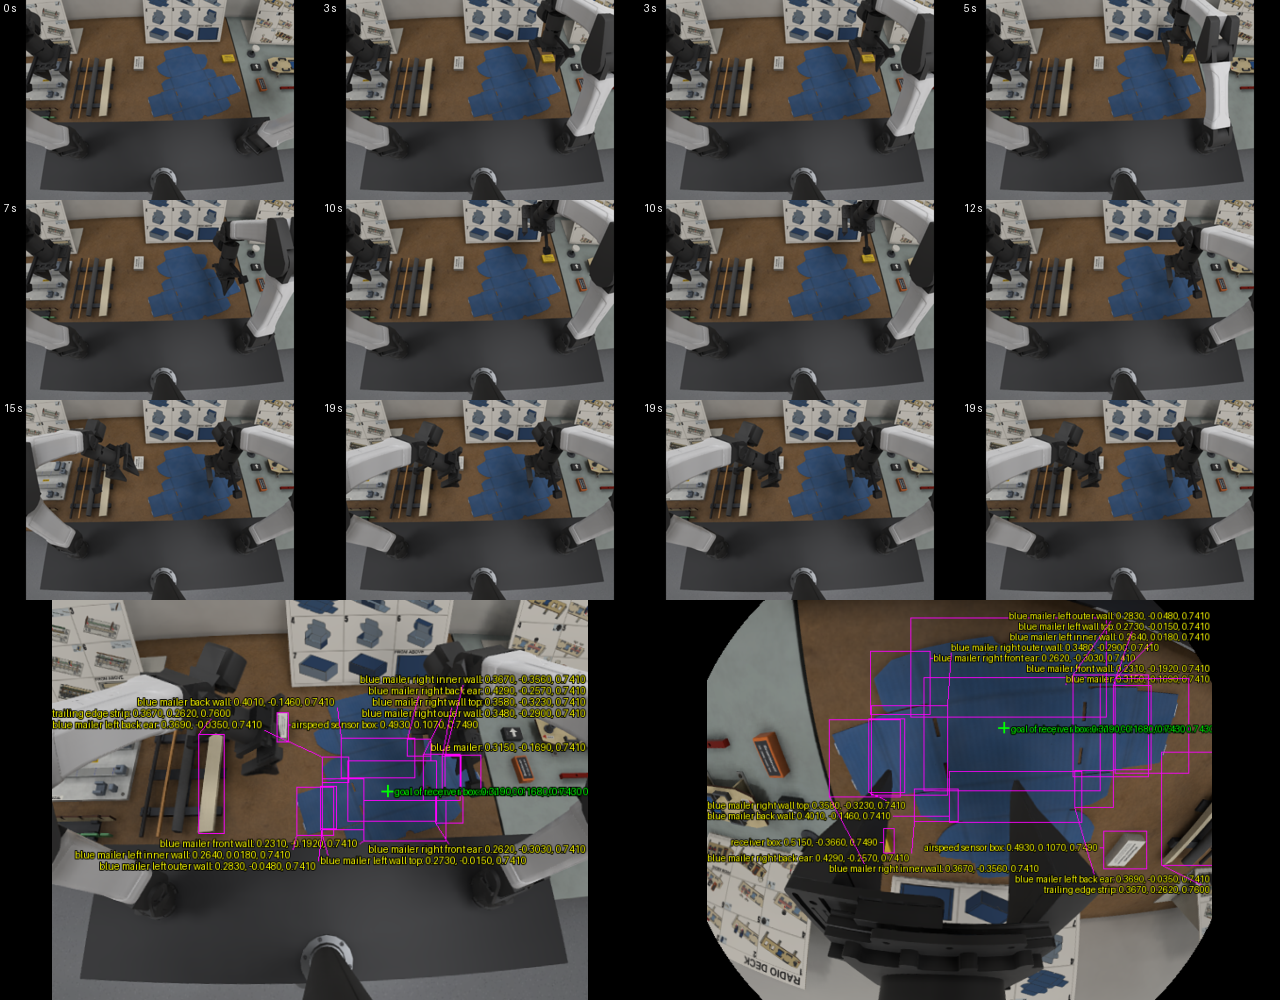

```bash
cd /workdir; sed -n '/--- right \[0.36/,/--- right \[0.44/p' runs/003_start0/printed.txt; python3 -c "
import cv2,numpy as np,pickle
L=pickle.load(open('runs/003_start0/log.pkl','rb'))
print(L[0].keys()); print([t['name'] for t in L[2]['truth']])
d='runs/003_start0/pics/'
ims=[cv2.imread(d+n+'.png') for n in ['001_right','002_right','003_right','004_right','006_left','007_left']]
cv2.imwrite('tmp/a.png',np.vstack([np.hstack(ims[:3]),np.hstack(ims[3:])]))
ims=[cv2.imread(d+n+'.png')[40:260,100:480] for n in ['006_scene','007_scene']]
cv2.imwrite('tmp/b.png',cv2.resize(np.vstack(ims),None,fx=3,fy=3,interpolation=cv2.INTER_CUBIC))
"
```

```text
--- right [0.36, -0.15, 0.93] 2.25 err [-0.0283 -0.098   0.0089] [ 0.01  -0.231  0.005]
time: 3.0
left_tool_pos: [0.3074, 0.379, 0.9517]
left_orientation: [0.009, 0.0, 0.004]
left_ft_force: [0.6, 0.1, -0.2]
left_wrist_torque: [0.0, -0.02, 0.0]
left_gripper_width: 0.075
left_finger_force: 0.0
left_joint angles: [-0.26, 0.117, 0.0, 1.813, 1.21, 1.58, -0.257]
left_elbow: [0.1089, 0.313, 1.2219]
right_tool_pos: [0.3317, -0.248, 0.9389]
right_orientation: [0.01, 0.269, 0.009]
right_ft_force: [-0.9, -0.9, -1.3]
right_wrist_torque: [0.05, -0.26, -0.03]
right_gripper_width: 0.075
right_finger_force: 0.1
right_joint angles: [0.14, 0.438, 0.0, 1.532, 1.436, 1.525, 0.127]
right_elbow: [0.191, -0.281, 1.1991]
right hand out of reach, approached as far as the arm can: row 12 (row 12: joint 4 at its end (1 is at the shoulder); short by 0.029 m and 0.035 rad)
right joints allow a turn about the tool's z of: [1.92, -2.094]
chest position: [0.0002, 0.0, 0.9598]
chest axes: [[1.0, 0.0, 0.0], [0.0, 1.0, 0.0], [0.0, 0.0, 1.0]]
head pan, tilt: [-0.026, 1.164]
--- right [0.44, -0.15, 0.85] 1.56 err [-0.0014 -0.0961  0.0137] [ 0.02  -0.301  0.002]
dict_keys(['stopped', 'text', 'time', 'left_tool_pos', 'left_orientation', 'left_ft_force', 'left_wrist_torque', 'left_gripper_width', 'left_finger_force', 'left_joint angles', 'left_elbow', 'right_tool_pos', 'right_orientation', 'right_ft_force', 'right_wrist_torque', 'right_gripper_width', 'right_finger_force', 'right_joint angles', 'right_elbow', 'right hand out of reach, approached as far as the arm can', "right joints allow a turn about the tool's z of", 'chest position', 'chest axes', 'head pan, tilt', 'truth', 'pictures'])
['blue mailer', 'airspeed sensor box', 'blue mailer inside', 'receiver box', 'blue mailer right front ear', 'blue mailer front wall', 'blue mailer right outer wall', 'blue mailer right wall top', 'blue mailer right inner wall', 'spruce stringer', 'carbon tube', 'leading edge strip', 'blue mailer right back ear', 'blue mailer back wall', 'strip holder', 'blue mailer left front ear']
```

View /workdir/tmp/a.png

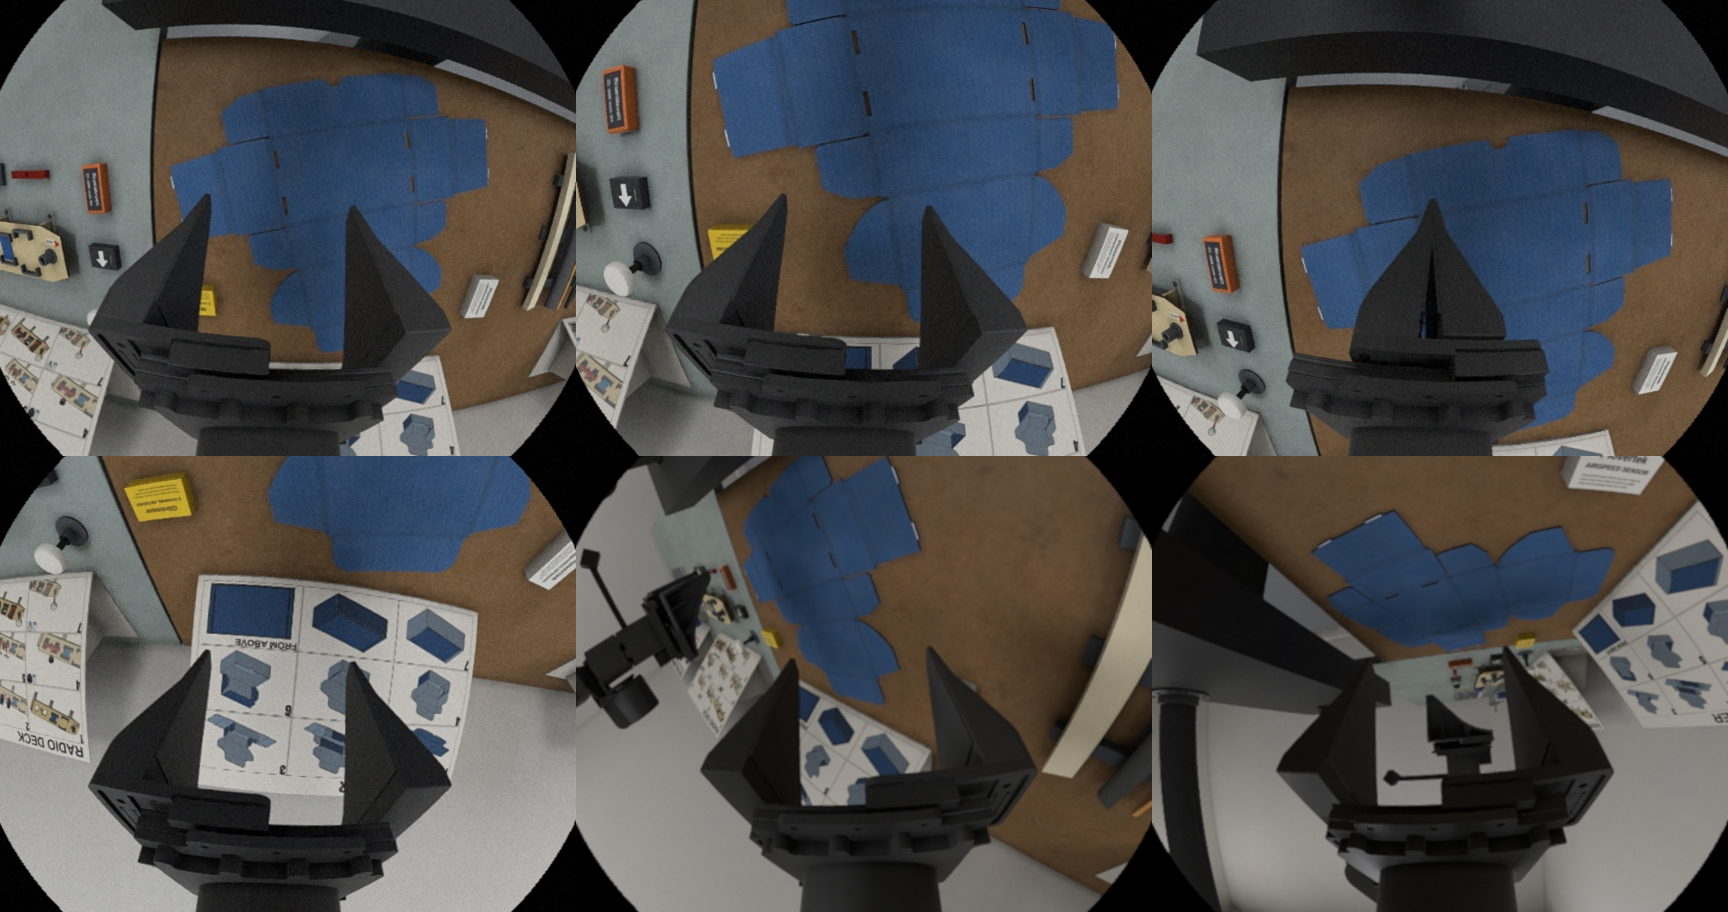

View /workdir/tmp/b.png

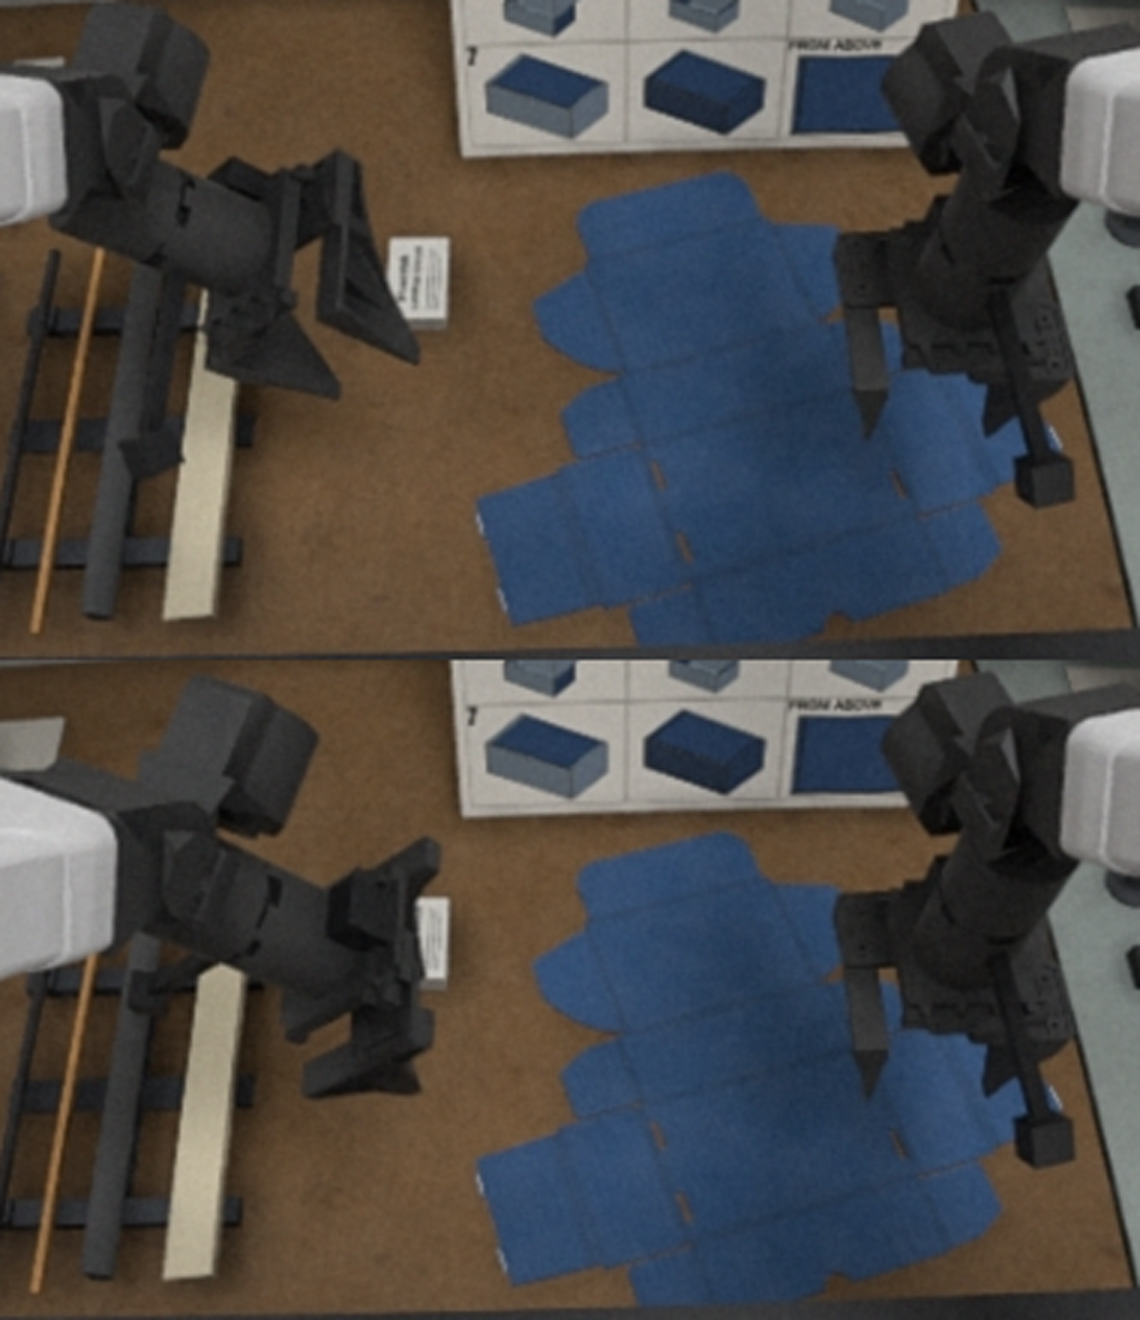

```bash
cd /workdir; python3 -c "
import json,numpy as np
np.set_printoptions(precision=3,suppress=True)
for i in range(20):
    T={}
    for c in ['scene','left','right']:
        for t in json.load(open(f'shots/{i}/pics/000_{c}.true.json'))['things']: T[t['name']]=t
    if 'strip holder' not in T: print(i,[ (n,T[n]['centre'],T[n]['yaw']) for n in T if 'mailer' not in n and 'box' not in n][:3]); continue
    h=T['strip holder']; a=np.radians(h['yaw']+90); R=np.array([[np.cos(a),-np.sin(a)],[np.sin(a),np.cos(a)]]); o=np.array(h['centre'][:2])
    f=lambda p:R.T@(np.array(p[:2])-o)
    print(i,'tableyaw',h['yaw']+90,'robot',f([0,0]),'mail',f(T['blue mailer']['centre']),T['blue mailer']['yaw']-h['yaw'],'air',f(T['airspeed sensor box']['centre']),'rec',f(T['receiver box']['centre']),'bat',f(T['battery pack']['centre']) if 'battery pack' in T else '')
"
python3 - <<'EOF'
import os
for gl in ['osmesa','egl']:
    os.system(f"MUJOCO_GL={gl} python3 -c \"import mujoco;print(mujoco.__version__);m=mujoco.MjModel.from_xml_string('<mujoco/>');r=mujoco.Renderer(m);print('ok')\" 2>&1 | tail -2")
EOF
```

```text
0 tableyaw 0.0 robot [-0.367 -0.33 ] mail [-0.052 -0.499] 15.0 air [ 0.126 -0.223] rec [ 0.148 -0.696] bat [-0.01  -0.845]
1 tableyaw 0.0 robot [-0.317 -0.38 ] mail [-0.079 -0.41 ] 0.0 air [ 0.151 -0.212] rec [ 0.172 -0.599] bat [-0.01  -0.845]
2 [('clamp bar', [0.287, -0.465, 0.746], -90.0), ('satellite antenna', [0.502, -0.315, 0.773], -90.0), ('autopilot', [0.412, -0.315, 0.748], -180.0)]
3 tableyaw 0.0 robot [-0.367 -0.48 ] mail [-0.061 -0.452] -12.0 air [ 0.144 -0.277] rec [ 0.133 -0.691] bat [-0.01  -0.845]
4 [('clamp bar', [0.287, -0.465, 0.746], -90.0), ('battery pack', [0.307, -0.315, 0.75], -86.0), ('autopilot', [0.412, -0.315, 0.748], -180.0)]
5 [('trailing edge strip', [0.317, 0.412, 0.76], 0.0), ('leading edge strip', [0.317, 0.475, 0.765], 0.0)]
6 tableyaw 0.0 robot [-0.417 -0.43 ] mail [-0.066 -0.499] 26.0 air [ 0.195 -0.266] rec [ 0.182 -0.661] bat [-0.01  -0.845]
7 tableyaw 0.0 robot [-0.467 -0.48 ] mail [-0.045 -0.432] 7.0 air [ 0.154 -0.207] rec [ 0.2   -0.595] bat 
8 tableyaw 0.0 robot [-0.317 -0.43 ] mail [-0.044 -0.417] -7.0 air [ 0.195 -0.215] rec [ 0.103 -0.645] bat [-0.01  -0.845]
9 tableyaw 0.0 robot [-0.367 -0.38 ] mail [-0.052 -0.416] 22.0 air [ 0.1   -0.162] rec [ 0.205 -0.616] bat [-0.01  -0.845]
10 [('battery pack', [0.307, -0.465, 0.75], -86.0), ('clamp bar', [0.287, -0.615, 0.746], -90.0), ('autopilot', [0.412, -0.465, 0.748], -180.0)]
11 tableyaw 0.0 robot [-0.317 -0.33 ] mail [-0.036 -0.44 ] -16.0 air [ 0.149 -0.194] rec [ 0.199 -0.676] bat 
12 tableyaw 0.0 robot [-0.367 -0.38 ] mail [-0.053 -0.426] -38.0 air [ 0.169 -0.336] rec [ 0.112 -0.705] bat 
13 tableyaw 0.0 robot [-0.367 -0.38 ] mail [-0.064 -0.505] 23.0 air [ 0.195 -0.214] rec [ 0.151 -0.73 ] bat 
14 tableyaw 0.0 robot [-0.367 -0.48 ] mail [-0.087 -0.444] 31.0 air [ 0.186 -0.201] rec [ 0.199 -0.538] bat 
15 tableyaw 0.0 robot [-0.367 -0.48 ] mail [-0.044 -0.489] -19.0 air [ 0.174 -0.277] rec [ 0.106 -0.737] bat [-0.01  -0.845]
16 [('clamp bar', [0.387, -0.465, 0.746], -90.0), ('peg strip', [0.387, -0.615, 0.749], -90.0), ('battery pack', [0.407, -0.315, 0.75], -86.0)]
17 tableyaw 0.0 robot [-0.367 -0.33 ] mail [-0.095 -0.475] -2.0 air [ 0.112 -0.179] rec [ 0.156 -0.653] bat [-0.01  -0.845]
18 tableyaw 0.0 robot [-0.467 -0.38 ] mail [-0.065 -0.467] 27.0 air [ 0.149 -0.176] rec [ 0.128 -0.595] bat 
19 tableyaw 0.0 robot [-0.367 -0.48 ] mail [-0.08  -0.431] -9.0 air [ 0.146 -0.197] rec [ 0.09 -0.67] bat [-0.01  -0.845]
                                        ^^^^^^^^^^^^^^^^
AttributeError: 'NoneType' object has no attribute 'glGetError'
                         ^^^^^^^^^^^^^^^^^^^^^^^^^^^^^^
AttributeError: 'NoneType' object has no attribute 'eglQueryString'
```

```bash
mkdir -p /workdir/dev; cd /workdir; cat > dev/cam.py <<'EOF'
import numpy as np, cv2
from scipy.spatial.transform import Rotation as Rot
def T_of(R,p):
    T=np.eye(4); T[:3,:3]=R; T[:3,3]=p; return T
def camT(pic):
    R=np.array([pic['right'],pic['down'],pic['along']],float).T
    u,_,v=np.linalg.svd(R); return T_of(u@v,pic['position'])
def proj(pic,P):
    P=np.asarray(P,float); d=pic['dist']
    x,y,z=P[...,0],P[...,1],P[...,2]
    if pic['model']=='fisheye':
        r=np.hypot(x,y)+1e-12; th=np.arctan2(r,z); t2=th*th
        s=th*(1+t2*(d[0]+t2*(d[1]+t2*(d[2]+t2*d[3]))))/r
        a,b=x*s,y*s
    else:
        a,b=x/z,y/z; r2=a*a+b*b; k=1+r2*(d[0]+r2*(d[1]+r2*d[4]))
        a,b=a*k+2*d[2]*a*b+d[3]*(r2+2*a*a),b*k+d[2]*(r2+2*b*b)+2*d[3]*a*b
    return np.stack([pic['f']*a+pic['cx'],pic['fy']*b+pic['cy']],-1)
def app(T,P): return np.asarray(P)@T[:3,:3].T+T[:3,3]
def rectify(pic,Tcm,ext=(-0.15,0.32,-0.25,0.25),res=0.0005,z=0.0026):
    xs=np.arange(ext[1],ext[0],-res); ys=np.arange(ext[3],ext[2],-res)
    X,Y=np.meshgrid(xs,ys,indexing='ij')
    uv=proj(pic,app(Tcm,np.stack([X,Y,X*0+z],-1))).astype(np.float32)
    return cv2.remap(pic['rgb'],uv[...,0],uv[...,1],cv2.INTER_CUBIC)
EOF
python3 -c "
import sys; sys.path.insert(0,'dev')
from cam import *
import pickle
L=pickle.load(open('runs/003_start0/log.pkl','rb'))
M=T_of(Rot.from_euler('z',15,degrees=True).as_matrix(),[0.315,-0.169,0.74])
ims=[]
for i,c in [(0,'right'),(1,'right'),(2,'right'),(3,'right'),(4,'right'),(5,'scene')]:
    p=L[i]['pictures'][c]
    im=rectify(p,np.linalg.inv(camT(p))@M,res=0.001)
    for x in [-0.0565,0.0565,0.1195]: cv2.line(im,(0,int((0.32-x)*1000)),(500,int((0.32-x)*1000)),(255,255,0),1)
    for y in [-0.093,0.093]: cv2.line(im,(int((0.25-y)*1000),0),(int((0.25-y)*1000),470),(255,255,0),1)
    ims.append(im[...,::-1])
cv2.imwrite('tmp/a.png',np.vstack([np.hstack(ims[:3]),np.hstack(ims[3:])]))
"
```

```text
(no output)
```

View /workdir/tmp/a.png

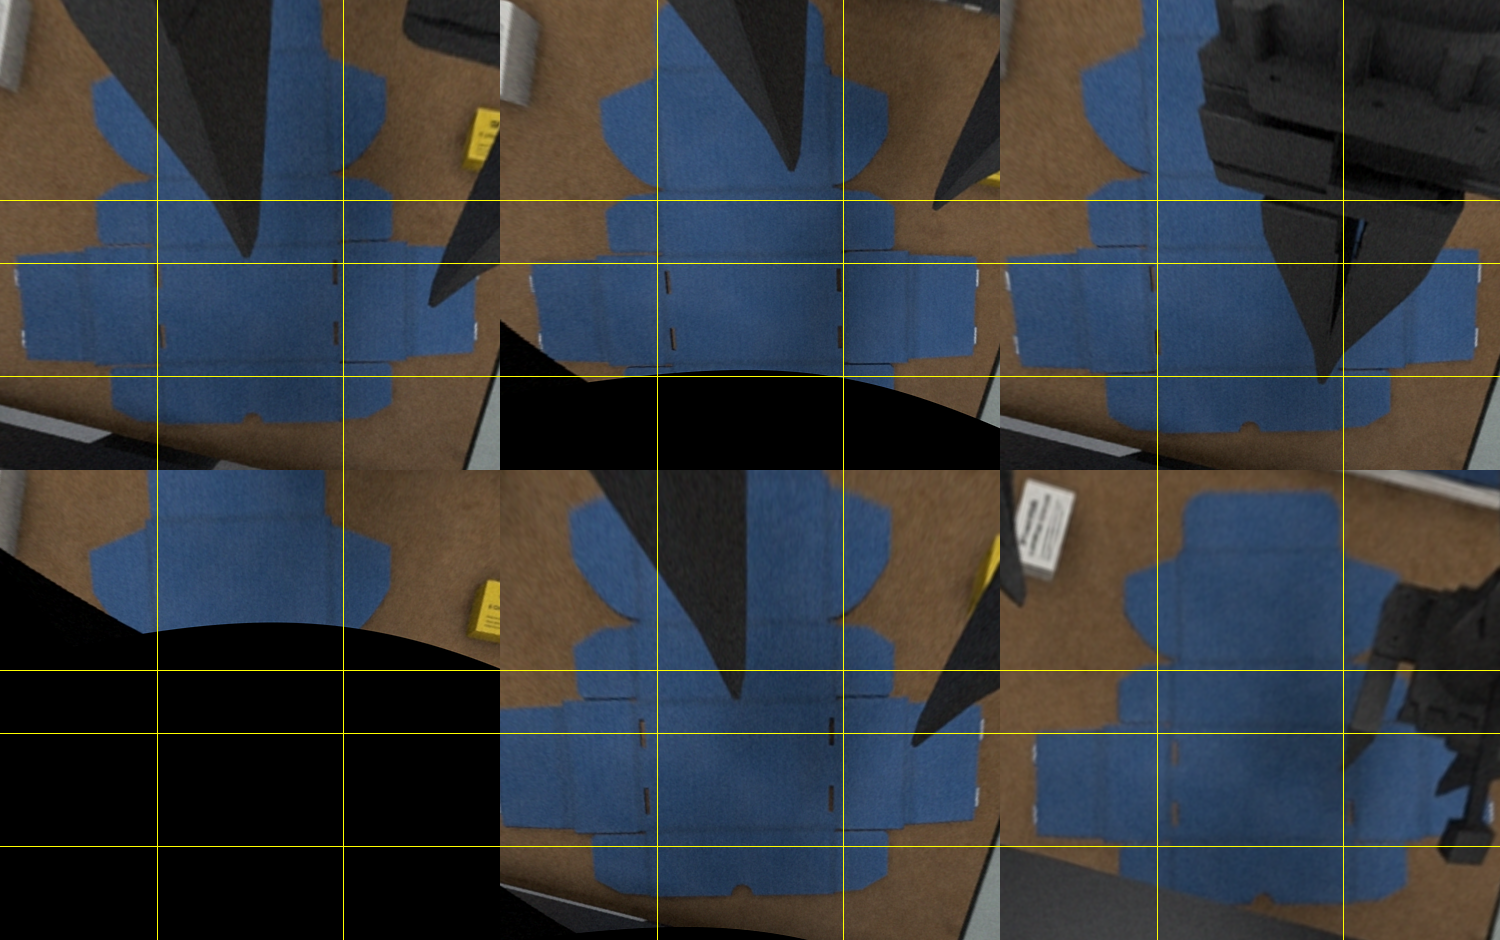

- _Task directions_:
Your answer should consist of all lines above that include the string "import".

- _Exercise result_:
import cv2,numpy as np,pickle
import json,numpy as np
import os
    os.system(f"MUJOCO_GL={gl} python3 -c \"import mujoco;print(mujoco.__version__);m=mujoco.MjModel.from_xml_string('<mujoco/>');r=mujoco.Renderer(m);print('ok')\" 2>&1 | tail -2")
import numpy as np, cv2
from scipy.spatial.transform import Rotation as Rot
import sys; sys.path.insert(0,'dev')
from cam import *
import pickle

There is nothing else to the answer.